Berechnung der korrekten Pressbremse-Tonnage (Biegekraft) ist eine der schnellsten Möglichkeiten, Ihre Maschine zu schützen, Verbesserung der Biegungskonsistenz, und den Schrott reduzieren. Zu wenig Tonnage führt zu Unterbiegung, Winkelvariation, und instabile Ergebnisse. Zu viel Tonnage kann Werkzeuge überlasten, Beschädigung der Pressbremse, und die Lebensdauer der Bauteile verkürzen. Pressbremsen-Tonnagerechner verwenden typischerweise Kerneingaben wie Materialtyp, Dicke, Biegelänge, und V-Darm-Öffnung um die erforderliche Kraft abzuschätzen.

Wie man die Pressbremse-Tonnage genau berechnet

Dieser Leitfaden erklärt die am häufigsten in Werkstätten weltweit verwendete Biegekraft-Methode—und wie man es sicher in der realen Produktion anwendet..


Welche "Tonnage"” Mittel an einer Pressepresse

Tonnage ist die Kraftmenge, die die Pressbremse ausübt, um das Blech zwischen Stanz und V-Stempel zu formen. Es wird üblicherweise ausgedrückt als:

  • Gesamttonnen für eine bestimmte Biegelänge, oder

  • Töne zu Metrum / Tonnen pro Fuß als Planungsreferenz

Eine korrekte Tonnageauswahl hilft Ihnen, die richtige Maschine und Werkzeuge auszuwählen, Und es hilft, Überlastung zu vermeiden.


Die Schlüsseleingaben, die die Biegkraft steuern

Die meisten Tonnageformeln (und Online-Rechner) hängt von vier Variablen auf der Werkstattebene ab:

  1. Materialtyp / Kraft
    Weichstahl, Edelstahl, und Aluminium erfordert aufgrund unterschiedlicher Festigkeit unterschiedliche Kraftstufen (oft modelliert anhand von Zugfestigkeitsfaktoren).

  2. Materialdicke (t)
    Die Dicke hat den größten Einfluss.
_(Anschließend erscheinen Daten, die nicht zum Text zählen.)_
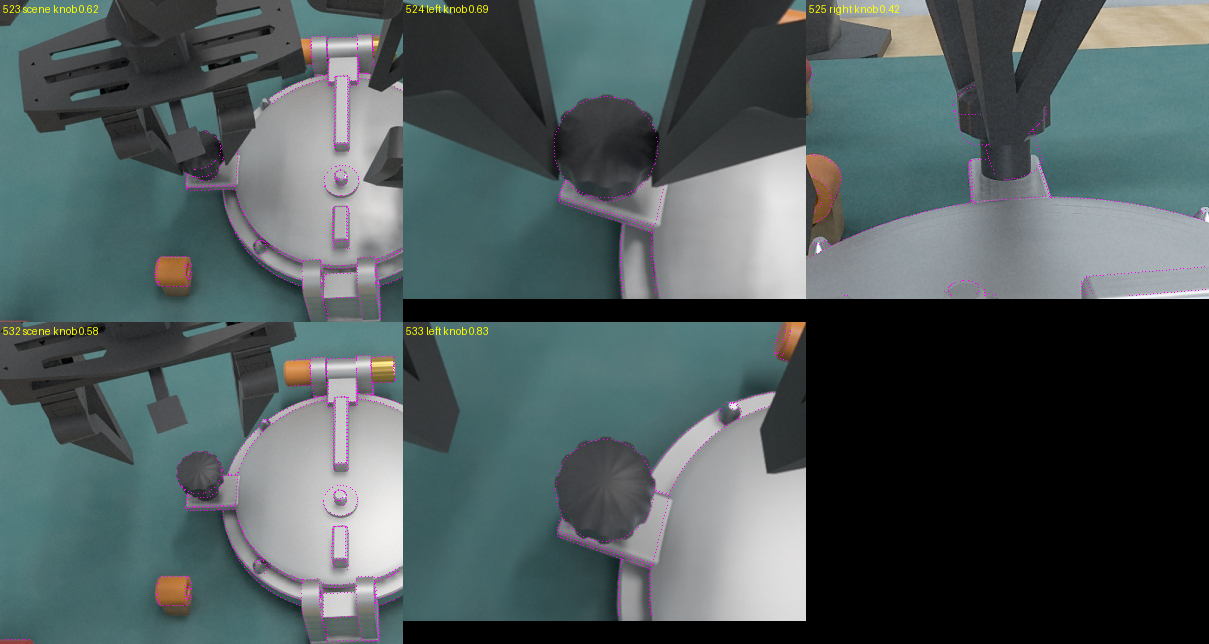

Die Kraft steigt schnell, wenn die Dicke zunimmt.

  3. Biegelänge (L)
    Längere Biegungen erfordern mehr Kraft, weil die Last entlang der Biegelinie verteilt ist.

  4. V-Die-Öffnung (V)
    Eine größere V-Öffnung reduziert die benötigte Tonnage (Mehr Hebelwirkung), Es vergrößert jedoch den Biegeradius innerhalb und kann die Flanschsteuerung beeinflussen.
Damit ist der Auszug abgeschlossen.